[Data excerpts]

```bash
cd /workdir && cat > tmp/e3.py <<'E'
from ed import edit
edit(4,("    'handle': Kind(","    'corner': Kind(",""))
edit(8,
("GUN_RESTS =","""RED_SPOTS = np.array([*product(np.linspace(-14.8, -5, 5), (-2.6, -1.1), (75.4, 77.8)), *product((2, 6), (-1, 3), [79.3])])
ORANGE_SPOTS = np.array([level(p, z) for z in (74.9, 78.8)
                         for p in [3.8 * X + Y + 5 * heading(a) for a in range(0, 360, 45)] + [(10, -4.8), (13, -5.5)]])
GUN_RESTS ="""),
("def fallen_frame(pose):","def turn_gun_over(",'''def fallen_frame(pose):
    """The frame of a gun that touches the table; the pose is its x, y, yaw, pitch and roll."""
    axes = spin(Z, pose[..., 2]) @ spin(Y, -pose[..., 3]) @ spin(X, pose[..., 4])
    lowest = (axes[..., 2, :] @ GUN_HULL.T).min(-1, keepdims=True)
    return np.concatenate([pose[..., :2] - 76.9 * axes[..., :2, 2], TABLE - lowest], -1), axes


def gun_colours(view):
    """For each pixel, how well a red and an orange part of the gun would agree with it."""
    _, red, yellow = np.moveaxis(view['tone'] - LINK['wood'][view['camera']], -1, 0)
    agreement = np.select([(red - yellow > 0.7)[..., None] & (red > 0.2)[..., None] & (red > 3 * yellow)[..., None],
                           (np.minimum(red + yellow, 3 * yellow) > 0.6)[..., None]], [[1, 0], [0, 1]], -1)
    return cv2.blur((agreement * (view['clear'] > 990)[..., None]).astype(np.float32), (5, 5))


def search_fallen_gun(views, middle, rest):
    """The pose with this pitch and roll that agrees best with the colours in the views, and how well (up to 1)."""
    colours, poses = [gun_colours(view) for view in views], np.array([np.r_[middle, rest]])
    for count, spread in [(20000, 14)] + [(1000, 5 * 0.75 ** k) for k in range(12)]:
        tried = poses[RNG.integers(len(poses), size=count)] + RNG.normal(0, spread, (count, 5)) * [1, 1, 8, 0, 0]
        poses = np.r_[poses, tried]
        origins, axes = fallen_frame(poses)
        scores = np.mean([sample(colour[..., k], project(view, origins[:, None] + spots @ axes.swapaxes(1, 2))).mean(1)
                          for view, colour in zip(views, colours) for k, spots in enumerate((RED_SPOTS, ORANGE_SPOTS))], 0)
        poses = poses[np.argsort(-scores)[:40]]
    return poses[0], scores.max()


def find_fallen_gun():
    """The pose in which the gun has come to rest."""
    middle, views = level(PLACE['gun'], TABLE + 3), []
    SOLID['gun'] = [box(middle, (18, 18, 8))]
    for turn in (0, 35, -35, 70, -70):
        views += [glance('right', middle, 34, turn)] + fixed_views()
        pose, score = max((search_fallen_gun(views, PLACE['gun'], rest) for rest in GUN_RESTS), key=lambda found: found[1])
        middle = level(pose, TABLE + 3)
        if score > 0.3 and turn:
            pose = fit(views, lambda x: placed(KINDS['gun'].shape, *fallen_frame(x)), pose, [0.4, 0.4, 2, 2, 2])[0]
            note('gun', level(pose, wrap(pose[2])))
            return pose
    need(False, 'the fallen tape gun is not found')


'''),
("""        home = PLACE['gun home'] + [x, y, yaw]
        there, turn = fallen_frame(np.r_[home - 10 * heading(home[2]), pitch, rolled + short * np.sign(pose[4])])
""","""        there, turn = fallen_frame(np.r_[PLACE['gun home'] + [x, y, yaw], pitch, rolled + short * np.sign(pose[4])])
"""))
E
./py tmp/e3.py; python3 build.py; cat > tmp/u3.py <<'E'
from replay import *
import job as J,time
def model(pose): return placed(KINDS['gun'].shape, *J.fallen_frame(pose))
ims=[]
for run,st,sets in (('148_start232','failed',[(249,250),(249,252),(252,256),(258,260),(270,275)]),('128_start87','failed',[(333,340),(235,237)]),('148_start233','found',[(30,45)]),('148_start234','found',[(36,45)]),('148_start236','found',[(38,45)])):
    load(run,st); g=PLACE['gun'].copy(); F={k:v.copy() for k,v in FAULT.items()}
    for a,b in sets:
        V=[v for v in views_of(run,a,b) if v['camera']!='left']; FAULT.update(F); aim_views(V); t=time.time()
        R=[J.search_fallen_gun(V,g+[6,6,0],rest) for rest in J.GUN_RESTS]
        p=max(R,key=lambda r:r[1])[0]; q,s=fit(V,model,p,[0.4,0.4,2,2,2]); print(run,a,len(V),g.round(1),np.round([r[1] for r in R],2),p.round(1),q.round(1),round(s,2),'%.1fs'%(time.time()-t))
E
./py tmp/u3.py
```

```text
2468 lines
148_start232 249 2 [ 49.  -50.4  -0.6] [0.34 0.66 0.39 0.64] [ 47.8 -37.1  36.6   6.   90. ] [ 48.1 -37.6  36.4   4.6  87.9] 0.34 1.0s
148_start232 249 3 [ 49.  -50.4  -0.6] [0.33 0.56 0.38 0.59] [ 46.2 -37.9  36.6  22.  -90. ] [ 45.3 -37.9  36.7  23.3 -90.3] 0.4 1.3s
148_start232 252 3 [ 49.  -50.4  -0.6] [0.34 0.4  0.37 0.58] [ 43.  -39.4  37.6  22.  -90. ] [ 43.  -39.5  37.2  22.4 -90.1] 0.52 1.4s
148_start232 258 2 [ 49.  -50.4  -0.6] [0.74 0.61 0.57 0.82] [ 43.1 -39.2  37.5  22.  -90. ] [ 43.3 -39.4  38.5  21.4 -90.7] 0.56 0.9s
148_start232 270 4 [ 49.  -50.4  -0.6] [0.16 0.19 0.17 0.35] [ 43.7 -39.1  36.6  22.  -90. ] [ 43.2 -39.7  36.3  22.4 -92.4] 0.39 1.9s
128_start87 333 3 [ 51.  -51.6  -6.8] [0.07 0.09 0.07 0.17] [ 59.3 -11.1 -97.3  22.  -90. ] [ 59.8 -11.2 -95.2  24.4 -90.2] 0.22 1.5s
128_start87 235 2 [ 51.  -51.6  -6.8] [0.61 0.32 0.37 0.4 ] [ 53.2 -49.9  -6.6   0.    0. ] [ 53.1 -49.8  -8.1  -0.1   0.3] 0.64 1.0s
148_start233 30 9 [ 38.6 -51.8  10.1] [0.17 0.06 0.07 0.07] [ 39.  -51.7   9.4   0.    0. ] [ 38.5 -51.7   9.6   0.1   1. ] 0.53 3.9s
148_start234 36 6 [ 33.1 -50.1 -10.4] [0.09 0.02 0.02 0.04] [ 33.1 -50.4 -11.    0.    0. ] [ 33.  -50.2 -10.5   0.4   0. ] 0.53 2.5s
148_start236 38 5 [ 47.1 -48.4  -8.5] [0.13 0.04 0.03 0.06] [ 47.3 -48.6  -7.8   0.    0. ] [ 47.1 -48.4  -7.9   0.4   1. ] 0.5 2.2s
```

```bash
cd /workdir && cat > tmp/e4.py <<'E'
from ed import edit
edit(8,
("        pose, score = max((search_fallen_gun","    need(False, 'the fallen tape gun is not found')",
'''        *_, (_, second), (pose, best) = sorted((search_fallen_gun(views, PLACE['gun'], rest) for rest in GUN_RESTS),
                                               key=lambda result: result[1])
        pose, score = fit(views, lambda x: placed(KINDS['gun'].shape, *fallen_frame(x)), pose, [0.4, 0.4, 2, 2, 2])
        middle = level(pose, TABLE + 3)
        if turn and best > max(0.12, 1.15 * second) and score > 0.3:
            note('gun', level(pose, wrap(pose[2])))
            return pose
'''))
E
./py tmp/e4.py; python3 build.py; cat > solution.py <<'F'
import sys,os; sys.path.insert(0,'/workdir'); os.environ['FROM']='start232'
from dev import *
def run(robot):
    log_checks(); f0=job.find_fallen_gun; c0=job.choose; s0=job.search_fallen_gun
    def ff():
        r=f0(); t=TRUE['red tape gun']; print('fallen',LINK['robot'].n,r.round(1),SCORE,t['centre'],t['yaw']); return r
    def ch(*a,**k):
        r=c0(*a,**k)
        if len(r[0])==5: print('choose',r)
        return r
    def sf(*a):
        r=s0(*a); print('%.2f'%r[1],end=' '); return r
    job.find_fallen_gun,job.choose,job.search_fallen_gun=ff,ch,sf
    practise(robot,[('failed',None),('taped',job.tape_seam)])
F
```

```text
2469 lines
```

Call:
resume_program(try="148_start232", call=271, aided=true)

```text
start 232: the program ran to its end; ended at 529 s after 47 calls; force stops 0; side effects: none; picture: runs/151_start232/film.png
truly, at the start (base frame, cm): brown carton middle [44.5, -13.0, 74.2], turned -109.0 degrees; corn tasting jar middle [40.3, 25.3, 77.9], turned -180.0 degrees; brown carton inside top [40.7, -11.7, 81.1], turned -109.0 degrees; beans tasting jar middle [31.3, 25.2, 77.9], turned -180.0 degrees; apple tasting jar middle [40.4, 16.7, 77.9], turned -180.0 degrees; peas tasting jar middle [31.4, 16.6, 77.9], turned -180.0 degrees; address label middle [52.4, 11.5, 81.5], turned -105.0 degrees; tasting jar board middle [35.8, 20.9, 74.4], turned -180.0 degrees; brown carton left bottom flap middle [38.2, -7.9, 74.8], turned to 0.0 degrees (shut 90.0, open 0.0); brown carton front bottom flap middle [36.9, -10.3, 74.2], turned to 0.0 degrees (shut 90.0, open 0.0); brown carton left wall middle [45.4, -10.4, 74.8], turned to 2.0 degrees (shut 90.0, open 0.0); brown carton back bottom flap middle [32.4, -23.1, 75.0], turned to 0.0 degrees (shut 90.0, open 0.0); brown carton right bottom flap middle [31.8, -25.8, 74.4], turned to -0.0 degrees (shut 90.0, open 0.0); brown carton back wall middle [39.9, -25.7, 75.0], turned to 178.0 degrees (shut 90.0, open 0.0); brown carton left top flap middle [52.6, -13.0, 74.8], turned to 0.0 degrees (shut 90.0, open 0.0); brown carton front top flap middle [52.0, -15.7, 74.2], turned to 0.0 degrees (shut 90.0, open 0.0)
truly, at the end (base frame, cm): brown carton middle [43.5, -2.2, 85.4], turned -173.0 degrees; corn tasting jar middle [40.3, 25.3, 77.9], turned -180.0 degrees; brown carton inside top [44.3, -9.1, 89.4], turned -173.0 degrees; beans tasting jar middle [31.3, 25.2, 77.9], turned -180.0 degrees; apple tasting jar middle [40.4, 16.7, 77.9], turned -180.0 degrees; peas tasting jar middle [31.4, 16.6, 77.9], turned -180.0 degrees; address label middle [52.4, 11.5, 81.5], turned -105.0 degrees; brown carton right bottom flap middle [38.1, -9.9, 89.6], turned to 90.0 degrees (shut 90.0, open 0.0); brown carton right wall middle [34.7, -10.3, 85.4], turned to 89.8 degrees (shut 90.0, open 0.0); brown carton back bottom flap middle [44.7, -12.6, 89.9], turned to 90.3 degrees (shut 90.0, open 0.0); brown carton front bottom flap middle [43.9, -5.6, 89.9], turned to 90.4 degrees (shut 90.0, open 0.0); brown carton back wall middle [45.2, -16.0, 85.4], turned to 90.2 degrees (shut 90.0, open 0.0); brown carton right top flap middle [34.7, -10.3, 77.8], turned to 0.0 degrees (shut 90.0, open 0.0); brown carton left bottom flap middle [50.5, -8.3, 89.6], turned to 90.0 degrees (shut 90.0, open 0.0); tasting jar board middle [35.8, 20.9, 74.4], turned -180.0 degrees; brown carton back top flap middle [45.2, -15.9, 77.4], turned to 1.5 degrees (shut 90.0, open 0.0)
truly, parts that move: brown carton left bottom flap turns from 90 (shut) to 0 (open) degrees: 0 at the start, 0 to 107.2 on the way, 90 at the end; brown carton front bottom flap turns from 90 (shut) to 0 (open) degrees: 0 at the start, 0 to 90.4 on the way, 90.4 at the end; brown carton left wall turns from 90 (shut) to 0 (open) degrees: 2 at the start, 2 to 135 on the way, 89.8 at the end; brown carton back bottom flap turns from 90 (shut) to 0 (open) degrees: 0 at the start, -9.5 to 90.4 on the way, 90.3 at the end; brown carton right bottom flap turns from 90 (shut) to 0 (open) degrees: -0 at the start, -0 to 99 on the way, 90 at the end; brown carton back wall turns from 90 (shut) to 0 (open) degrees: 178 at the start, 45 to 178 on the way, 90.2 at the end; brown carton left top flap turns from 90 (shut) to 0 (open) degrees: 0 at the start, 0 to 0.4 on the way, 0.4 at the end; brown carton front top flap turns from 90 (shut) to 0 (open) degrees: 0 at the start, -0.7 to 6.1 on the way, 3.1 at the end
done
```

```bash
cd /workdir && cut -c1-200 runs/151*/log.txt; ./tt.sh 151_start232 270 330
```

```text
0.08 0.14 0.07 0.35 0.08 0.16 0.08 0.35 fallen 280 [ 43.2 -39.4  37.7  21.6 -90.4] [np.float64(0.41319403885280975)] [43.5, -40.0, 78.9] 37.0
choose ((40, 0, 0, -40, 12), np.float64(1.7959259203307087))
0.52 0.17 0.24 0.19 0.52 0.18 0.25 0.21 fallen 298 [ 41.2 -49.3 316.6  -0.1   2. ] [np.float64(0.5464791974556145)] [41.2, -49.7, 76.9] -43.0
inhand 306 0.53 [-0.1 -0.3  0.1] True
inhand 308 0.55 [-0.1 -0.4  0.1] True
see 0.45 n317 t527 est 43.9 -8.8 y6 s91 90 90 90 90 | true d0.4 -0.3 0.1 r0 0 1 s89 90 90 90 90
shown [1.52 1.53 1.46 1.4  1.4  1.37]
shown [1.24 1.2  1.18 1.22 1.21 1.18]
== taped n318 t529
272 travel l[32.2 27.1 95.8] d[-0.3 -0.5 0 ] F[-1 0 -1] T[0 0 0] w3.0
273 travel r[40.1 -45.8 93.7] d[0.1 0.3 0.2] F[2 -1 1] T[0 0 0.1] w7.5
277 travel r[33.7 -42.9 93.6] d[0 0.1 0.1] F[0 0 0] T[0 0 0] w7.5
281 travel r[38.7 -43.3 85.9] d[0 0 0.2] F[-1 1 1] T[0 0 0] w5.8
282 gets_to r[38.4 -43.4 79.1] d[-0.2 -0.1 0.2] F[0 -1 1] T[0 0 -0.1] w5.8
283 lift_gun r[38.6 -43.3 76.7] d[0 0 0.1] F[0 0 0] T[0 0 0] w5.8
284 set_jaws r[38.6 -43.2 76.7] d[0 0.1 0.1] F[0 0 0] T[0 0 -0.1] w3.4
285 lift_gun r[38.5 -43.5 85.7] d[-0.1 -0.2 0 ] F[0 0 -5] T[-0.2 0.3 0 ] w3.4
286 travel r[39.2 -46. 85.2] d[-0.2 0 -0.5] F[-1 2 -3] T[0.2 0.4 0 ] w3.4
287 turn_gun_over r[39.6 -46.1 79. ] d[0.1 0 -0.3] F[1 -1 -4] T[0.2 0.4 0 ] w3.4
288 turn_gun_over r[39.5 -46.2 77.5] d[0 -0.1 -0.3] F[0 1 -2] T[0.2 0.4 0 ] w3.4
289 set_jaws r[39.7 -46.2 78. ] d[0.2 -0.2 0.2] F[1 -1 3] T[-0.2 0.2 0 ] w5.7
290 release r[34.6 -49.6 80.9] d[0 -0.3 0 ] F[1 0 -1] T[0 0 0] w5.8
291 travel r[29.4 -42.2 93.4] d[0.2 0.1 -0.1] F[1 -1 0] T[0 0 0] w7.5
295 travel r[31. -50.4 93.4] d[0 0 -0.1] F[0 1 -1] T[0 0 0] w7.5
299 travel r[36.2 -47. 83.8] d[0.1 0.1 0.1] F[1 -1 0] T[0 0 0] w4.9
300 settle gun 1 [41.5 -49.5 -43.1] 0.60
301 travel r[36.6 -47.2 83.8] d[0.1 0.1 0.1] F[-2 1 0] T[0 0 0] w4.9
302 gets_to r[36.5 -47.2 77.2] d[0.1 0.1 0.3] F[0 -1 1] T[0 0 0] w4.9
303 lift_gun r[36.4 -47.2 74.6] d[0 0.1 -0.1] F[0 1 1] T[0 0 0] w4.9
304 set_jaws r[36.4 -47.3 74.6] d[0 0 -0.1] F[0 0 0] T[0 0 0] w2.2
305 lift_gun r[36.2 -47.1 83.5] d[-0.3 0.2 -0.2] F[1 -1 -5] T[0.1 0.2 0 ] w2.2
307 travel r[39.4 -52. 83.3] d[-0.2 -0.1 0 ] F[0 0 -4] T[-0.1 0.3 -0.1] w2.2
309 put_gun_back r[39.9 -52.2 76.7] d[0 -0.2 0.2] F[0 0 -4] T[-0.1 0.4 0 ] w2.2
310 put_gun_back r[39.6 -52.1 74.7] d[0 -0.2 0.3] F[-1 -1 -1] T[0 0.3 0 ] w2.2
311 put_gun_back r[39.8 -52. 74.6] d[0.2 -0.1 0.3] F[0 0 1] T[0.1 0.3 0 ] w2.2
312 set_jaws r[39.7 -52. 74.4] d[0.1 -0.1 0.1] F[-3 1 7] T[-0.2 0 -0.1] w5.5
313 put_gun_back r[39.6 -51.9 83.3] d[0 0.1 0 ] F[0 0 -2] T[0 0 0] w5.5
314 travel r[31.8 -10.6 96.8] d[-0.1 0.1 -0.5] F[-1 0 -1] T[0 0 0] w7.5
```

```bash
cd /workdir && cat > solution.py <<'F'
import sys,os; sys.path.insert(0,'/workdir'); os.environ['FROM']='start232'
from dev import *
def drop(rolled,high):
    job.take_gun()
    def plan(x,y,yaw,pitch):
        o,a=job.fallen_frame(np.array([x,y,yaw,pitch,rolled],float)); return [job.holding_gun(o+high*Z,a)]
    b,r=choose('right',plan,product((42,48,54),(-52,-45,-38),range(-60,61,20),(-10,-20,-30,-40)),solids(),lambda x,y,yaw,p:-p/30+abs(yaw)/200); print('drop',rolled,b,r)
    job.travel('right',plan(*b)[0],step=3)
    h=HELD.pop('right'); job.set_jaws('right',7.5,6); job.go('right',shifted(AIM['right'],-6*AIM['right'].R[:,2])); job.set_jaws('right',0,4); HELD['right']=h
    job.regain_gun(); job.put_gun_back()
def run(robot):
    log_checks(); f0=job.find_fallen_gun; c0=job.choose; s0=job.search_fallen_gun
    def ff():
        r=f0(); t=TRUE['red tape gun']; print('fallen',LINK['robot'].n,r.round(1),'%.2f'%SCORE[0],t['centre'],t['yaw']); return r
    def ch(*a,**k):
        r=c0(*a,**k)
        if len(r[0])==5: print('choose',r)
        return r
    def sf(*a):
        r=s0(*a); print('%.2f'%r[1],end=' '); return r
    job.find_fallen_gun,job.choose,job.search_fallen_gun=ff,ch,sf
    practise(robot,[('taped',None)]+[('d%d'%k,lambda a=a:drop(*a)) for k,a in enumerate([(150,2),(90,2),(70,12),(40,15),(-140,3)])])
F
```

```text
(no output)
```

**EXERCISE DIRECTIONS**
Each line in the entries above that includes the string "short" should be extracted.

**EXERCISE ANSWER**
        there, turn = fallen_frame(np.r_[home - 10 * heading(home[2]), pitch, rolled + short * np.sign(pose[4])])
""","""        there, turn = fallen_frame(np.r_[PLACE['gun home'] + [x, y, yaw], pitch, rolled + short * np.sign(pose[4])])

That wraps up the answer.